Collective Defined Contribution pension schemes officially launched

02 August 2022

Collective Defined Contribution (CDC) schemes have been launched in the UK following consultations and legislative changes introduced in the Pension Schemes Act 2021.

A research briefing, released 1 August 2022,  details the positives, negatives and future plans for CDC schemes in the UK. CDC pension schemes are an alternative to the two main scheme types currently in use, defined contribution (DC) and defined Benefit (DB). The new scheme type allows employees and employers to contribute to a collective fund which provides an income in retirement. This fund does not need to be guaranteed, like a DB would, therefore pensions paid out are increased or decreased depending on the funding level at the time.

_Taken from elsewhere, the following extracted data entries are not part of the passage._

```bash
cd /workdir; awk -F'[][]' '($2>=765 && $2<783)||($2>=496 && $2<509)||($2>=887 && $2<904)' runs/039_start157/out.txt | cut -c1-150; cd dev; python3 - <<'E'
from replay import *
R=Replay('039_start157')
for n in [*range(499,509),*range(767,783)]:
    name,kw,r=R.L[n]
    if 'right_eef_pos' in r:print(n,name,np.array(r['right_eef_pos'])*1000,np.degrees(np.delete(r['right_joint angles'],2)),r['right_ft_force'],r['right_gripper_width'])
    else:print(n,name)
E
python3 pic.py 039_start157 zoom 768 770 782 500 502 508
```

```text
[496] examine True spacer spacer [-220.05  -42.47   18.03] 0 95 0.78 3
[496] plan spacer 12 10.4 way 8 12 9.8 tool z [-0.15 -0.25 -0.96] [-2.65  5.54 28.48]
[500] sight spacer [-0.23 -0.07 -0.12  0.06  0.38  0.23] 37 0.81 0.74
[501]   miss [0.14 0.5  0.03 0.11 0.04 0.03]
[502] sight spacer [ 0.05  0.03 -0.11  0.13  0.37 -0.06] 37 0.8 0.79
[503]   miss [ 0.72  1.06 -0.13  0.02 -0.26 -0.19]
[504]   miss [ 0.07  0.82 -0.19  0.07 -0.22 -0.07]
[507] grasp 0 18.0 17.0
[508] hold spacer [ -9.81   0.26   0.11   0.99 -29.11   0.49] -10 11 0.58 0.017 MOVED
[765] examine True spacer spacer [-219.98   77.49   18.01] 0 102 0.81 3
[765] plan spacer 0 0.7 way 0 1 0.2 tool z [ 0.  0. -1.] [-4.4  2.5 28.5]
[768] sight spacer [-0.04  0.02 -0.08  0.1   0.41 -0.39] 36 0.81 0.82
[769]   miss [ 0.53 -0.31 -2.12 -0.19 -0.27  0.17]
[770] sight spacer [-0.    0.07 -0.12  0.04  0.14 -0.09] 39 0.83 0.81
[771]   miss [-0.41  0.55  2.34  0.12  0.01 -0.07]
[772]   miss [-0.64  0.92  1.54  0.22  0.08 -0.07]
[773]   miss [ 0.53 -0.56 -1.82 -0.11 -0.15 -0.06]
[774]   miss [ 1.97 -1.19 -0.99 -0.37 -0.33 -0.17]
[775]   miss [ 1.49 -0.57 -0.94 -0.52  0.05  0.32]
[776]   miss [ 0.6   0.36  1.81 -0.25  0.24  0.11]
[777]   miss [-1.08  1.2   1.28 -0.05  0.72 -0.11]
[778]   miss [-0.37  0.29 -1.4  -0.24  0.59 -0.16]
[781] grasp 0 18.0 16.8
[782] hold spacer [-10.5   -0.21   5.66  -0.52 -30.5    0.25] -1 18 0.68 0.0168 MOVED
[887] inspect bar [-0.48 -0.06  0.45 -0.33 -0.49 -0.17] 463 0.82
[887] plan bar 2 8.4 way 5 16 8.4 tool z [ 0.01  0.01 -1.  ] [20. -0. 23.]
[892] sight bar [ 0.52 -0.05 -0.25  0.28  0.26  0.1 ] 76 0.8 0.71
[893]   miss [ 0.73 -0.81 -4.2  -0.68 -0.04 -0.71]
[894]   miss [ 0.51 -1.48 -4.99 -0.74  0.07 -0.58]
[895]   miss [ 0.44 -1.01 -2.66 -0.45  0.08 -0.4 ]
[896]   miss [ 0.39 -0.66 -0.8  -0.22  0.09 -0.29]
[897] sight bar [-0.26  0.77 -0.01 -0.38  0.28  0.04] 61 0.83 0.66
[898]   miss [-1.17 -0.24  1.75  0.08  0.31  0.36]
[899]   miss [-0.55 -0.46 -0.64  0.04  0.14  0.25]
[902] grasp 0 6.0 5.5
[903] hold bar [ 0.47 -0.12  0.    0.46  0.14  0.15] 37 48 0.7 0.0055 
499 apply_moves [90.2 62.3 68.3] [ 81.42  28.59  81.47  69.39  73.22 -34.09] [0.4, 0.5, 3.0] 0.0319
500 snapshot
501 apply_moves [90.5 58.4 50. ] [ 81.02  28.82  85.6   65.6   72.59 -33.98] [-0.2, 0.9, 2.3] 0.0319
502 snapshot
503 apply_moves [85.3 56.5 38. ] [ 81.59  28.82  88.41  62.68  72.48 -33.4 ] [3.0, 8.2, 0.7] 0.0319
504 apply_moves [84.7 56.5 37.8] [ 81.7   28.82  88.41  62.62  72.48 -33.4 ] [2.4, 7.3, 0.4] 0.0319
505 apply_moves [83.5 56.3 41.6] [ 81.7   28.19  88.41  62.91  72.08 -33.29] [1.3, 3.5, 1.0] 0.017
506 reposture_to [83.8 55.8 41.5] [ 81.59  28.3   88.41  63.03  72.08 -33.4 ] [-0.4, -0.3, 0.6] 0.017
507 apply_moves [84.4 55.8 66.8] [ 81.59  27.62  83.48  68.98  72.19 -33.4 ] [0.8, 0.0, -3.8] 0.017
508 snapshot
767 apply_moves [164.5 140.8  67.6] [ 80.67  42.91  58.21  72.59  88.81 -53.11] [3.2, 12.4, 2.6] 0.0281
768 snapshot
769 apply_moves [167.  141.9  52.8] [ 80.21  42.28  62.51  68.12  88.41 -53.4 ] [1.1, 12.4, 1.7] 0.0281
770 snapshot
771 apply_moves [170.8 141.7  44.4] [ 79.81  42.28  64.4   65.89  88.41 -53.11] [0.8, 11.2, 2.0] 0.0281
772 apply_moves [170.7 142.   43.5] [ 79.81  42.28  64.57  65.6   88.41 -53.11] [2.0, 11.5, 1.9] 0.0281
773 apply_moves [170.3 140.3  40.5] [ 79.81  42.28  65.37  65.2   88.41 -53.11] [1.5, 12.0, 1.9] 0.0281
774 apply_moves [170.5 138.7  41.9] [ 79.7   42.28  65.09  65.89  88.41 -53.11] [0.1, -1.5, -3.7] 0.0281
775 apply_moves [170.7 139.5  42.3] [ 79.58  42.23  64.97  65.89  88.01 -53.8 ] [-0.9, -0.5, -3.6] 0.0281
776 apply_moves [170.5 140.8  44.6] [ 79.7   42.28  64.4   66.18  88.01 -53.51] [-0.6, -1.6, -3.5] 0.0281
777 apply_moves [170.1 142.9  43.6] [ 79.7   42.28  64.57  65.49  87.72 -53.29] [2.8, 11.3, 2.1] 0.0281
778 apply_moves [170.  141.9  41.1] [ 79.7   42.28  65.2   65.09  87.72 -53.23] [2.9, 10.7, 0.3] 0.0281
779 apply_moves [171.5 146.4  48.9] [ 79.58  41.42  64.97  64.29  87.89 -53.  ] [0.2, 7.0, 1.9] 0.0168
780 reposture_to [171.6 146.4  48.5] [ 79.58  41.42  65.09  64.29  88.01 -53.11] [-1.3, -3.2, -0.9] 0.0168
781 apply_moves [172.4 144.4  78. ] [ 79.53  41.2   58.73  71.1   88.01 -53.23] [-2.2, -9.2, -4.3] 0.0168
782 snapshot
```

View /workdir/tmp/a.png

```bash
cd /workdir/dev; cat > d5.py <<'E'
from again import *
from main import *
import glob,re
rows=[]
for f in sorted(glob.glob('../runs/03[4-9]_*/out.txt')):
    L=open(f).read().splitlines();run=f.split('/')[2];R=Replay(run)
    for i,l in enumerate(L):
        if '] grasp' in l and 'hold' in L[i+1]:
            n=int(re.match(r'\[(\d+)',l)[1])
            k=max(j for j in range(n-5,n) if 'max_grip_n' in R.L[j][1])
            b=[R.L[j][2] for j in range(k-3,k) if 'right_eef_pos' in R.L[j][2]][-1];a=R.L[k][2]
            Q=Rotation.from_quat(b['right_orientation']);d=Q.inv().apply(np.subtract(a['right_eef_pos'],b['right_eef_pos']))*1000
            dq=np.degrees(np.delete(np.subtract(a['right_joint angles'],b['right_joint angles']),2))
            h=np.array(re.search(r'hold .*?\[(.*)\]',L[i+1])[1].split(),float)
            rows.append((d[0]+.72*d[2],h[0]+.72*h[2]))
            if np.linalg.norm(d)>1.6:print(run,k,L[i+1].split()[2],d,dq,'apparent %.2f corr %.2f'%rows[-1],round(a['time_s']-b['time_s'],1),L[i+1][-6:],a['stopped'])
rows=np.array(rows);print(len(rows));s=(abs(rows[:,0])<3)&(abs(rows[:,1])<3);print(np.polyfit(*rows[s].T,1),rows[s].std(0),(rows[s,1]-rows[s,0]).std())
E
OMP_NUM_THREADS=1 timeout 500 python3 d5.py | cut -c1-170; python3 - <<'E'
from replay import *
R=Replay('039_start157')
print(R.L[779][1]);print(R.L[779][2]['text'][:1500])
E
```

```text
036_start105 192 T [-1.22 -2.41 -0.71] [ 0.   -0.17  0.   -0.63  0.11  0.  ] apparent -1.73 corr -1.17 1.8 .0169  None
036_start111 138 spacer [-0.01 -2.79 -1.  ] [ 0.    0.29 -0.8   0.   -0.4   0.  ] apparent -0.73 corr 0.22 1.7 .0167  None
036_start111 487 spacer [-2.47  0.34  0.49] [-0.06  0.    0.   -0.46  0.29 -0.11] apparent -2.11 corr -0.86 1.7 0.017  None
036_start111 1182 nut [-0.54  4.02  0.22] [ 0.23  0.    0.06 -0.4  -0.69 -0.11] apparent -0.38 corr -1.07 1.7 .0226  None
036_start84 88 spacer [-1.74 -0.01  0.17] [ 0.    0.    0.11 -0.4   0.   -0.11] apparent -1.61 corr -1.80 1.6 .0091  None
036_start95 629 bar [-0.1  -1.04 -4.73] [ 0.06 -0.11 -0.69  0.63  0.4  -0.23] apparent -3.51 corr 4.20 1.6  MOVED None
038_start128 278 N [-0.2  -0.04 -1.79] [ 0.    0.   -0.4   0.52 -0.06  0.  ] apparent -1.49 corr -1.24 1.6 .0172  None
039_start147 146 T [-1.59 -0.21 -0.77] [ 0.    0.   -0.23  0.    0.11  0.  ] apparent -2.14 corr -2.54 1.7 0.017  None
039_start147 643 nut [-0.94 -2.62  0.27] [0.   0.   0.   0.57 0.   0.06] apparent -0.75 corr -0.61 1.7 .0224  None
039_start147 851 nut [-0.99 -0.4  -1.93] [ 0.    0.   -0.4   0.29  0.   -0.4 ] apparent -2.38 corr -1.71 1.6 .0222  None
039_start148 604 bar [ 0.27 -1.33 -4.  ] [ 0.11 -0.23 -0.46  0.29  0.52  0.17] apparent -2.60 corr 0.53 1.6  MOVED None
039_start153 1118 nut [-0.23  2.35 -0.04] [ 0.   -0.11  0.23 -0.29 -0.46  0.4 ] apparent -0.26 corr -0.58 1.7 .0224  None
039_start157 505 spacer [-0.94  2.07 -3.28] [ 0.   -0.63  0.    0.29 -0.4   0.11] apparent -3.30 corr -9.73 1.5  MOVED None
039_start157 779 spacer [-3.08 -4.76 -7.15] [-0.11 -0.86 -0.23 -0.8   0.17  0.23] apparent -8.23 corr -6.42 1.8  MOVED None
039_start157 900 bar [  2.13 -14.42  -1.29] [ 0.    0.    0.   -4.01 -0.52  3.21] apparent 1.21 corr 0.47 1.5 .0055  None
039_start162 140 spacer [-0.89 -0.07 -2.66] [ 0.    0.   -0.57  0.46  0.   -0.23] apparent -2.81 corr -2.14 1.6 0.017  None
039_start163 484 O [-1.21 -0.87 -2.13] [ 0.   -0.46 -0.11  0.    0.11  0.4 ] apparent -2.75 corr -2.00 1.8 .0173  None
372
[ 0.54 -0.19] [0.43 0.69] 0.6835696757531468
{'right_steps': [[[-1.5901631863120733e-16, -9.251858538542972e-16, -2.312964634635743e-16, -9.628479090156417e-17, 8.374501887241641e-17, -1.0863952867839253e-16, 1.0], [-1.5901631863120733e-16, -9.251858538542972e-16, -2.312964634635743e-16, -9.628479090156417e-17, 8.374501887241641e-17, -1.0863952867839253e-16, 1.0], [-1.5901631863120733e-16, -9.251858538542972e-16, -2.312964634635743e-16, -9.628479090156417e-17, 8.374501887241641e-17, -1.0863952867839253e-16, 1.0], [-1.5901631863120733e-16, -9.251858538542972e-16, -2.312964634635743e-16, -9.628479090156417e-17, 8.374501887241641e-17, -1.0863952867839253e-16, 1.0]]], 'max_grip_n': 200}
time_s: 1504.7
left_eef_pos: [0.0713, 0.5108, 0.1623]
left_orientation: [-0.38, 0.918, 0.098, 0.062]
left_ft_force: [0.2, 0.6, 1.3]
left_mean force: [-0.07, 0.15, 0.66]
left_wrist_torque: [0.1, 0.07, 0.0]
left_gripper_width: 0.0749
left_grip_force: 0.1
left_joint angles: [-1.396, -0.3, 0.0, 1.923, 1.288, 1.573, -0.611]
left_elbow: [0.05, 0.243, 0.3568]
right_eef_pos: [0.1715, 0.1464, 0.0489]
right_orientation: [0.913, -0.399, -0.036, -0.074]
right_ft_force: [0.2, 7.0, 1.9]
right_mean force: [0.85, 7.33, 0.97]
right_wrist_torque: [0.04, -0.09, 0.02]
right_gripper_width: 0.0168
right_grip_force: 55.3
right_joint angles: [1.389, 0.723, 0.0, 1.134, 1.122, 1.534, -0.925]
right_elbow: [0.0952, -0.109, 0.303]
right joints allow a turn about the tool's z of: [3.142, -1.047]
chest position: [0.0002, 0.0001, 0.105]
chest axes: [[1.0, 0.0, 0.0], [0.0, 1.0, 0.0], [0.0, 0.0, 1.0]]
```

Currently there are no CDC schemes authorised in the UK, similar schemes exist in Canada, Denmark and the Netherlands. The first such scheme is likely to be the Royal Mail Pension Plan, which has advanced plans on how it will implement and run a CDC pension scheme. The Work and Pensions Committee states that “other employers will want to learn from this scheme”.

There is the possibility for future iterations of CDC schemes to be run across multiple employers using a master trust. Another type of alternative scheme is decumulation only, where only individuals receiving pensions are part of the scheme.

The Department for Work and Pensions will consult further on design principles and approaches for new kinds of CDC schemes.

CDC authorisation and supervision will be handled by The Pensions Regulator who have compiled a code of practice for the schemes.